Efecto de diferentes pautas de administración de gdnf en las rutas mapk/erk y pi3k/akt y su potencial neuroprotector en neuronas dopaminérgicas mesencefálicas

Abstract

Parkinson's disease (PD) is a neurodegenerative disorder characterised by the loss of mesencephalic dopaminergic neurons and the decline of dopamine levels in the striatum. There is currently no treatment that alters the course of the disease. Experimental studies indicate that glial cell line-derived trophic factor (GDNF) may have protective effects on dopaminergic neurons. However, clinical trials have not shown the expected results, and relevant aspects of GDNF pharmacological actions, particularly those related to trophic and protective effects under different treatment schedules, remain unclear.
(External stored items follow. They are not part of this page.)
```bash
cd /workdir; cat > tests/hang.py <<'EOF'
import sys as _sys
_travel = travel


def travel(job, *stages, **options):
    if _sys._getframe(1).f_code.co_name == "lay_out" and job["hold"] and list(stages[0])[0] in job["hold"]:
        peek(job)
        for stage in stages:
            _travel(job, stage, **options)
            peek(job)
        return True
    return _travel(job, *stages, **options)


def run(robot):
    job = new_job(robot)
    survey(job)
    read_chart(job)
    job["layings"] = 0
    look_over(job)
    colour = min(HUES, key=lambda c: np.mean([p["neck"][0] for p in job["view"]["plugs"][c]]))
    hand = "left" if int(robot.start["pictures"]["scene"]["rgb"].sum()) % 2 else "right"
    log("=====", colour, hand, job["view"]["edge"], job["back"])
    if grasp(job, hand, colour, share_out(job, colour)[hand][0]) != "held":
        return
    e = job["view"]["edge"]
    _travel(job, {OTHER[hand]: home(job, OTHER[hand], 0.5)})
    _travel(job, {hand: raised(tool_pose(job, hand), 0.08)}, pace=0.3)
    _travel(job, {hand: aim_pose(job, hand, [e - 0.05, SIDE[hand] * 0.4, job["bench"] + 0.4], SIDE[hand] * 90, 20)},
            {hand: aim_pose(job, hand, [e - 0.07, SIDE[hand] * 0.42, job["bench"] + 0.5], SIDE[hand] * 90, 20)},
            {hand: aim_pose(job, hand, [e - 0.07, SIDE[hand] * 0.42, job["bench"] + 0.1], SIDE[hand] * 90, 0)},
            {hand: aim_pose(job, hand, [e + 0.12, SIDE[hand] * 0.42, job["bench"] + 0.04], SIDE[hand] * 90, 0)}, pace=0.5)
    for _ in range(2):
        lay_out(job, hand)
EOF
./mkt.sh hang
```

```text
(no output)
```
The aim of this thesis was to study: 1. the trophic (levels of dopaminergic markers) and neuroprotective (response to neurotoxins) effects, and 2. the differences in Ret signalling pathways after different GDNF administration patterns (acute, prolonged and intermittent) in primary cultures of mesencephalic neurons and in the rat mesostriatal system. The results of in vitro experiments showed that acute GDNF treatment (24 hours) induces an increase in TH expression and protects dopaminergic neurons against 6-hidroxidopamine (6-OHDA) and rotenone. However, the opposite effects were found when cell cultures were treated with GDNF for 7 days, showing a decrease in TH expression and a higher vulnerability to neurotoxins than untreated cells. Consistent with these results, striatal injection of AAV1/2-V16-TetbidiON-GDNF and acute (doxycycline, 5 days) and intermittent (doxycycline, 3x72 hours/15 days) induction of GDNF delivery promote an increase in nigral and striatal TH expression and the mesostriatal pathway was protected against 6-OHDA. However, when GDNF delivery was sustained for 45 days, TH levels decrease below basal levels and mesostriatal dopaminergic neurons became more vulnerable to 6-OHDA than in untreated rats. Differences in Ret signalling were also found depending on the treatment schedule. Short-term and intermittent GDNF treatments led to an increased phosphorylation of Ret and its downstream effector kinases AKT, GSK3-β, ERK1/2 and S6, whereas prolonged GDNF treatment induced a decline in Ret signalling. Considering the chronic nature of Parkinson's disease and the regulatory mechanisms in response to prolonged GDNF treatment, inducible viral vectors may be an interesting alternative to control GDNF delivery and the design of therapeutic strategies according to the needs of each patient.